Ответа не было, домофон отключился, наверно, с той стороны нажали на сброс. Она пожала плечами и положила трубку, но не успела выйти из коридора, как кто-то опять позвонил.
— Да, я слушаю.
— Здравствуйте, — вежливо раздалось с той стороны. — Это Иван. Я могу поговорить с Мотей?
Матрёне резануло слух обращение, потому что «Мотей» её называли либо родители, либо подруги. Ни один молодой человек никогда не сокращал так её имя. Но она просто отозвалась:
— Это я.
— Здравствуйте, — ещё раз произнёс незнакомец. Теперь в его голосе звучало удивление. — Это Иван.
— Я вас слушаю. — Матрёна выбрала свой самый сухой и неприветливый тон. — Что вы хотите?

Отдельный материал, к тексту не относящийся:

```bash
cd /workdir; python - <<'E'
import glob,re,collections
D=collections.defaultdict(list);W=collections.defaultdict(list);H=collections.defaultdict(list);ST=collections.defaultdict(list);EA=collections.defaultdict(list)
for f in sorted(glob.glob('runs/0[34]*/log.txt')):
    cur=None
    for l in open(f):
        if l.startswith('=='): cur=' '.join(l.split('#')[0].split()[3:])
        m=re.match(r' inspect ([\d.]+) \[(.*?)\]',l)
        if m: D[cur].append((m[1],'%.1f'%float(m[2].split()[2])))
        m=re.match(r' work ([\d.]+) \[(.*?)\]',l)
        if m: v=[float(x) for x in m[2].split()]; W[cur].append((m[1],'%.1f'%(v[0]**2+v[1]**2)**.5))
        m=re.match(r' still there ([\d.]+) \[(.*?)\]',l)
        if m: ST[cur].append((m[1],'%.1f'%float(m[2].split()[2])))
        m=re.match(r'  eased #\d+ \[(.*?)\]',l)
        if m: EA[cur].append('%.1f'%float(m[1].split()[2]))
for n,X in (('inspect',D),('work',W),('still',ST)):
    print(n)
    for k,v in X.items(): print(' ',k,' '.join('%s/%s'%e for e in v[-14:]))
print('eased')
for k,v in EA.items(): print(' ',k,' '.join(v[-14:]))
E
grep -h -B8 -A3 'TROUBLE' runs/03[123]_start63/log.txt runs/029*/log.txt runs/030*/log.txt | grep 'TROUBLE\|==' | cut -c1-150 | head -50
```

Парень, похоже, совсем растерялся и пролепетал:
— Ну, понимаете… Я Иван!
Опять китайский болванчик? Дурацкая ночная шутка или подстава?
— Замечательно. Вы Иван. Я Мотя. Что вам от меня нужно?
— Простите. — Молодой человек уже слегка заикался. — Наверно, я ошибся квартирой. Извините.
Матрёна тут же сообразила: никого с таким именем в её подъезде нет, значит, странный гость всё же пришёл к ней. И пока он не сбросил вызов, уточнила:
— А вам какая квартира нужна?
Номер квартиры Иван назвал правильно.
— Да, это моя квартира! — рявкнула на него Матрёна. — Да, я Матрёна! То, что вы Иван, я уже поняла. Так что вы от меня хотите?!
— Ну, как… я же… это… я Иван!
— Если вам больше нечего мне сообщить, больше не звоните сюда! — Она бросила трубку и окликнула мать, которая прилипла к кухонному окну: — Мам, кто это там?
— Вроде нет никого, — с недоумением отозвалась мать. — Никто не отошёл.
И тут же досталось ни в чём не повинной Матрёше.
— Что это за знакомых ты себе завела? — приступила к ней Людмила Сергеевна. — Приходят на ночь глядя, звонят, ты их не пускаешь. А нам с отцом одно беспокойство!
— Может, мне лучше отсюда уйти? — огорошила её дочь. — Вам спокойнее станет.
— Как уйти? Куда это уйти? Ты что себе позволяешь?! Это всё Антон твой тебя с ума сбивает, сам непутёвый и тебя тянет туда же.
— Не трогай Антона! — взвилась Матрёша. — Я тебе сколько раз говорила, не трогай моих друзей! Они тебя не касаются!
— Надо же, недотрога какая, слова ей не скажи, — пошла на попятную мать и обиженно отвернулась.